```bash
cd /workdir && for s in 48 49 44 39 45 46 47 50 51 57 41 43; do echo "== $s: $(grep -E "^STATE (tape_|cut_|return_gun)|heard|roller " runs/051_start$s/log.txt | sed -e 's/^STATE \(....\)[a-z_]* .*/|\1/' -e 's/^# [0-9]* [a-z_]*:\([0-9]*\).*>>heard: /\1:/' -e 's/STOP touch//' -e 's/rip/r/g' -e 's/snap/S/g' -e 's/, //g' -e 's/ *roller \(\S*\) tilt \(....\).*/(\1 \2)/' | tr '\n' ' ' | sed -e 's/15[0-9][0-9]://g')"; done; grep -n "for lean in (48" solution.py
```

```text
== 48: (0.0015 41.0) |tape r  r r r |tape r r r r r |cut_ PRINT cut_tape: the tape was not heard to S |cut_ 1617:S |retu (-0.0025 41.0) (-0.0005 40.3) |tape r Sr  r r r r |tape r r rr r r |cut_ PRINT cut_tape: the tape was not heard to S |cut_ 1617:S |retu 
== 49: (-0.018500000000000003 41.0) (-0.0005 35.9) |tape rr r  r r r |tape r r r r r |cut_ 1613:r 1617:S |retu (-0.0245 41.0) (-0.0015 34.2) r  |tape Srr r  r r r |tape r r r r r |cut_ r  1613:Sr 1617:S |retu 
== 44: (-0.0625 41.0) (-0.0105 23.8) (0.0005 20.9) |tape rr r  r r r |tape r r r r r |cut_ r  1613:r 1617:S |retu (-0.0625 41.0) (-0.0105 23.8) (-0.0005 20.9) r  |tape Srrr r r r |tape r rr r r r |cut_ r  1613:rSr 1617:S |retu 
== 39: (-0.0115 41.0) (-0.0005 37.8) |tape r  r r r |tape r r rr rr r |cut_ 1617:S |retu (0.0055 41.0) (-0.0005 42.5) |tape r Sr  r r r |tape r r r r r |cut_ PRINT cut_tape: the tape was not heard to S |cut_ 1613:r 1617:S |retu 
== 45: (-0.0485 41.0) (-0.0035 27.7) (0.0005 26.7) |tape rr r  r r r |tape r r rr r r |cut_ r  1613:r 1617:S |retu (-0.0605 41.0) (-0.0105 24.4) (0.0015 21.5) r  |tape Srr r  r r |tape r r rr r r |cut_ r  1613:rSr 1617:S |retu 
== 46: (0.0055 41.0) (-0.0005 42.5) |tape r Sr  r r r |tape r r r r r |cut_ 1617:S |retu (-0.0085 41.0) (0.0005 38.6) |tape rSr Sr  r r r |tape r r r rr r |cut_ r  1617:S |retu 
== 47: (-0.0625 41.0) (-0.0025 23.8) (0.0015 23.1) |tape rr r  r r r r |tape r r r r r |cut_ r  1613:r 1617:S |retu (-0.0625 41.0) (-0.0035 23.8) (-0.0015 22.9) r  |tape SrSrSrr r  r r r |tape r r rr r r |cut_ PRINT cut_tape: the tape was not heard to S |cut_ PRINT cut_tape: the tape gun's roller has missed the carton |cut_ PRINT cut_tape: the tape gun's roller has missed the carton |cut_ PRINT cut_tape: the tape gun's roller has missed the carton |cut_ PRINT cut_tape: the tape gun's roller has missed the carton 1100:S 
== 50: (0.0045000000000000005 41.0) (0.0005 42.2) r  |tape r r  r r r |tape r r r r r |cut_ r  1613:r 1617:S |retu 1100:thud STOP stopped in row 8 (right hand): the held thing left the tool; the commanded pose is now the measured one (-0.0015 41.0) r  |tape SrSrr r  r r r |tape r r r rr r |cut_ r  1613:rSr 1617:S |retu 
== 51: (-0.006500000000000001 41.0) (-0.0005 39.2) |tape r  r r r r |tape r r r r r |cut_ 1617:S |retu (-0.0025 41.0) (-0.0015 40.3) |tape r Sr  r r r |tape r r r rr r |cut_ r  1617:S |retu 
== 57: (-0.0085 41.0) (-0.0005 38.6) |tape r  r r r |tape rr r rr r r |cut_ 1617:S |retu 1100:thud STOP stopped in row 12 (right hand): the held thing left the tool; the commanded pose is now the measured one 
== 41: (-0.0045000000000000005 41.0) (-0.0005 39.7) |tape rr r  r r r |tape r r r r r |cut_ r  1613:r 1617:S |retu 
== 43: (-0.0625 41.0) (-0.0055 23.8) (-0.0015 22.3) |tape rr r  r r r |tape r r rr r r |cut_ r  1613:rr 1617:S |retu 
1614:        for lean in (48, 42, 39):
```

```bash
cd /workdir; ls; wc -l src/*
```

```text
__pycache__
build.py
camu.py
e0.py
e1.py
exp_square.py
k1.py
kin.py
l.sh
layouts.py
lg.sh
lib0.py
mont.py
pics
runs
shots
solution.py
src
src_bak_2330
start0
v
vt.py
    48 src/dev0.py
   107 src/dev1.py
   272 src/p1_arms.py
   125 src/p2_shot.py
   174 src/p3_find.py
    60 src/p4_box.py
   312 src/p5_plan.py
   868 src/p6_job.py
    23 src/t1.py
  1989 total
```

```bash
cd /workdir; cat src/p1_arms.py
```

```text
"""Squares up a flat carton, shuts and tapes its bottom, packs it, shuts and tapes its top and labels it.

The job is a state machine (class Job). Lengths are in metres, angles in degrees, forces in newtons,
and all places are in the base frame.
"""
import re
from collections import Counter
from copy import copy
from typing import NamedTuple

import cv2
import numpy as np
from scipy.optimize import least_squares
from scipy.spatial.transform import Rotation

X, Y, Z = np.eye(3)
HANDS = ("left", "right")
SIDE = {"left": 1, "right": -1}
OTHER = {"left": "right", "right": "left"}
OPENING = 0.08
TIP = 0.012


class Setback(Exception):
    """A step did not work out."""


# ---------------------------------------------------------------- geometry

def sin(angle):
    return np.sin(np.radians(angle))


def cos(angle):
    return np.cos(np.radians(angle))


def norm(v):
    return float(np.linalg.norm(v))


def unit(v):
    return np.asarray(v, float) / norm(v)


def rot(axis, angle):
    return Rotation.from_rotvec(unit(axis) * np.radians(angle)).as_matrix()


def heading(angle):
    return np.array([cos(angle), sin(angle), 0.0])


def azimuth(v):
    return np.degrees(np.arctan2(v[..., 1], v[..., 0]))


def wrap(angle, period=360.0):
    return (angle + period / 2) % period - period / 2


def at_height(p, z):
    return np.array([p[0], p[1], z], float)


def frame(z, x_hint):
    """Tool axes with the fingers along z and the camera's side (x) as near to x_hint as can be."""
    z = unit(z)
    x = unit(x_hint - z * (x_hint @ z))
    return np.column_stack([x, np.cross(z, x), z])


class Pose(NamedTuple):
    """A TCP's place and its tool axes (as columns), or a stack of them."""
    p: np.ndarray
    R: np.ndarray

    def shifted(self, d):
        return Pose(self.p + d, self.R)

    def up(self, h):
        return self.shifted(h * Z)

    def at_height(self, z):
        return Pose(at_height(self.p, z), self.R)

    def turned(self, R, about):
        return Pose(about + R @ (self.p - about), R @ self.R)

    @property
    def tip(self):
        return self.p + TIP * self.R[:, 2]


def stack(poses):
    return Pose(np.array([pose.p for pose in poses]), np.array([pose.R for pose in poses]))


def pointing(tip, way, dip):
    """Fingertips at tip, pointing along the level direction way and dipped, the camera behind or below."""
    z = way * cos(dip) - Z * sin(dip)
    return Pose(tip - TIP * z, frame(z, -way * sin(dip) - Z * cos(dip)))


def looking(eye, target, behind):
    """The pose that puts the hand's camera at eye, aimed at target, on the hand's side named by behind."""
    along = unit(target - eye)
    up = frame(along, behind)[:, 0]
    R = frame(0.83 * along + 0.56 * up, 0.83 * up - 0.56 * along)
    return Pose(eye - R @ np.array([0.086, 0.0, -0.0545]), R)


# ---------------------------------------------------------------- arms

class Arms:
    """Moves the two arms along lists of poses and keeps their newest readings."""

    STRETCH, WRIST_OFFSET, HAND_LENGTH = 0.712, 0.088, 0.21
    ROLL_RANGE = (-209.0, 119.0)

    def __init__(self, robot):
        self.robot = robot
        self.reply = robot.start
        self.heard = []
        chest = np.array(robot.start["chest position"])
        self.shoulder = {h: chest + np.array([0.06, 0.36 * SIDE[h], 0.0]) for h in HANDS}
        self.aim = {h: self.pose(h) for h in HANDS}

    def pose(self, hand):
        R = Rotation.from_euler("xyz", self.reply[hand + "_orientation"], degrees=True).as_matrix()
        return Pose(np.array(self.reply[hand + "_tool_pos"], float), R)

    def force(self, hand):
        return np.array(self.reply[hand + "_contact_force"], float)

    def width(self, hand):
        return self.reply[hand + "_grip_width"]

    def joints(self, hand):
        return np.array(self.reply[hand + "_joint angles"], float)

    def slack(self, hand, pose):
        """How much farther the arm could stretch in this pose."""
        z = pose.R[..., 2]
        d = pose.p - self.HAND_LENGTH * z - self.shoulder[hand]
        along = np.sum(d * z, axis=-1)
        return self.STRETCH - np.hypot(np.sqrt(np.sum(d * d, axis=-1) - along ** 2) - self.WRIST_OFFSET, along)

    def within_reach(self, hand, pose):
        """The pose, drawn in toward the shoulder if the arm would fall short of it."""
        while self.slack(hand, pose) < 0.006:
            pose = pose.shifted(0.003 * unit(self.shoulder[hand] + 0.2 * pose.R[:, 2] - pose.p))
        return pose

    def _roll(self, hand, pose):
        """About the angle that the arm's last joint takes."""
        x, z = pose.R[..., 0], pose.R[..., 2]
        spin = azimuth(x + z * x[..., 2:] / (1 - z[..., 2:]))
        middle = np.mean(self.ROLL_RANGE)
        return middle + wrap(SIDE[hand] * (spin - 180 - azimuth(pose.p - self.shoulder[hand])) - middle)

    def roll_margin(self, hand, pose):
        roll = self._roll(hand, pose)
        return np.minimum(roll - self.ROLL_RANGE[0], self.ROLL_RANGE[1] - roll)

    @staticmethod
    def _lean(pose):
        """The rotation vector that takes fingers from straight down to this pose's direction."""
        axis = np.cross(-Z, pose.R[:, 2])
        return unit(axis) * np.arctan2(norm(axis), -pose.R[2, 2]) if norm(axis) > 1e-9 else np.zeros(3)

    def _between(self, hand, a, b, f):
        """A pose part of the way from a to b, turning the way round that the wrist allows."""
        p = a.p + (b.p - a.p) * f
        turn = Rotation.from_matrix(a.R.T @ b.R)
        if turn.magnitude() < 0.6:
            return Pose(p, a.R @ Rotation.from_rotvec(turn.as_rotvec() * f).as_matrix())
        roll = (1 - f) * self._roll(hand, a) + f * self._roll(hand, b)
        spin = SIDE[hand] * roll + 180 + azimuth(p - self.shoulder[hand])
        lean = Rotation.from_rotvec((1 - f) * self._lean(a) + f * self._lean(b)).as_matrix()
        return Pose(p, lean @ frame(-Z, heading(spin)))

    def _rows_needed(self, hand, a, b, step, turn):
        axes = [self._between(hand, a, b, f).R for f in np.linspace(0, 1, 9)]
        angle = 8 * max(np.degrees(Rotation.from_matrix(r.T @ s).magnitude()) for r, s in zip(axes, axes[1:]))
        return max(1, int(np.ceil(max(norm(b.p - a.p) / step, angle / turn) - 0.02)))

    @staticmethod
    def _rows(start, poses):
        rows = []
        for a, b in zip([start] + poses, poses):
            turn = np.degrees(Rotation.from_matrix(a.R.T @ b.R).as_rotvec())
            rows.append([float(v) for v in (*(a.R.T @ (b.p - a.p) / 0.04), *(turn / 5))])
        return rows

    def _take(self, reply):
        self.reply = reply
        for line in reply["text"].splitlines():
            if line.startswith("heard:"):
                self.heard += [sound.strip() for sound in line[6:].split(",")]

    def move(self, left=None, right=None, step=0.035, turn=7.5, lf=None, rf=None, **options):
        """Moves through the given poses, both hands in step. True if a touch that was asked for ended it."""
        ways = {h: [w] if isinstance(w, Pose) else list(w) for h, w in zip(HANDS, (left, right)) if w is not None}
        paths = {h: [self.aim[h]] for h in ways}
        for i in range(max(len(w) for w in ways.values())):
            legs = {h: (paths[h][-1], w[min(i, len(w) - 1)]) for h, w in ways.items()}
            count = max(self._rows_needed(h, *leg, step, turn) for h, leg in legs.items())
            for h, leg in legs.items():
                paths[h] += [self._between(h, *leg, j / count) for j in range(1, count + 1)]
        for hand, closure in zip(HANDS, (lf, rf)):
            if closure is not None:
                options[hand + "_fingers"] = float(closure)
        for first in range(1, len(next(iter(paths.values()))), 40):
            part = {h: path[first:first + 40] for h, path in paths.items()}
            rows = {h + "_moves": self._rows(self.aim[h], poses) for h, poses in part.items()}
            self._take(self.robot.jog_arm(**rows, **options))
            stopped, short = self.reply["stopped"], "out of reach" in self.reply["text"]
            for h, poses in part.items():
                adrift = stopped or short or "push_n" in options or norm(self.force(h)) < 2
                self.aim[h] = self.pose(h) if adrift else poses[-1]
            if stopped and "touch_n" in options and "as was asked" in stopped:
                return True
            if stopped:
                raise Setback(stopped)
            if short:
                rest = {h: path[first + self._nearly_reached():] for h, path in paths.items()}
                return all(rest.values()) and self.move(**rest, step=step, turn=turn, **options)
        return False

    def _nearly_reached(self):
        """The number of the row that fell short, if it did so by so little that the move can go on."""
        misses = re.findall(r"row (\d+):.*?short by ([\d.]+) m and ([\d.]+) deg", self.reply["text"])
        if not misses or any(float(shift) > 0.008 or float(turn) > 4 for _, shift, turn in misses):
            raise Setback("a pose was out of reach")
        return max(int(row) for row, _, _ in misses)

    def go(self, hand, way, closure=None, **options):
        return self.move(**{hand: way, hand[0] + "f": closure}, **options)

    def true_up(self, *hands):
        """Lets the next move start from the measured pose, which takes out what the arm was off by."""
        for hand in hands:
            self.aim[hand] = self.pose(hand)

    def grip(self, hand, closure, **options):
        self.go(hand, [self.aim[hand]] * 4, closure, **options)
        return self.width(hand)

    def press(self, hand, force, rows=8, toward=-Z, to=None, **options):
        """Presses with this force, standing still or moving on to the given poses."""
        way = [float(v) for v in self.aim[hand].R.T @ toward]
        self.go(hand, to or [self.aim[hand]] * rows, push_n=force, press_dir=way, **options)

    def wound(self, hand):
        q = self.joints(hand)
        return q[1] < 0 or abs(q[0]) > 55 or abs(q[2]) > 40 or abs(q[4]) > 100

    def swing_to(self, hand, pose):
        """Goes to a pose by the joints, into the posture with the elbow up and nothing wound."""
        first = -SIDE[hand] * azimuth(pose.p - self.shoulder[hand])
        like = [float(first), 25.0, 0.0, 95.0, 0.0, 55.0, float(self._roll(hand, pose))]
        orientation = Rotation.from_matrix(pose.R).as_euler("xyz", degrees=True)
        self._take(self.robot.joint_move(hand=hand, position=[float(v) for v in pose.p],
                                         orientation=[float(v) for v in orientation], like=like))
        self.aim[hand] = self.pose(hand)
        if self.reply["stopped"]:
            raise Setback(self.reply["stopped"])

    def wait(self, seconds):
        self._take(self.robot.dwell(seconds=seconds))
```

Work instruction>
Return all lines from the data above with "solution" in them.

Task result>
cd /workdir && for s in 48 49 44 39 45 46 47 50 51 57 41 43; do echo "== $s: $(grep -E "^STATE (tape_|cut_|return_gun)|heard|roller " runs/051_start$s/log.txt | sed -e 's/^STATE \(....\)[a-z_]* .*/|\1/' -e 's/^# [0-9]* [a-z_]*:\([0-9]*\).*>>heard: /\1:/' -e 's/STOP touch//' -e 's/rip/r/g' -e 's/snap/S/g' -e 's/, //g' -e 's/ *roller \(\S*\) tilt \(....\).*/(\1 \2)/' | tr '\n' ' ' | sed -e 's/15[0-9][0-9]://g')"; done; grep -n "for lean in (48" solution.py
solution.py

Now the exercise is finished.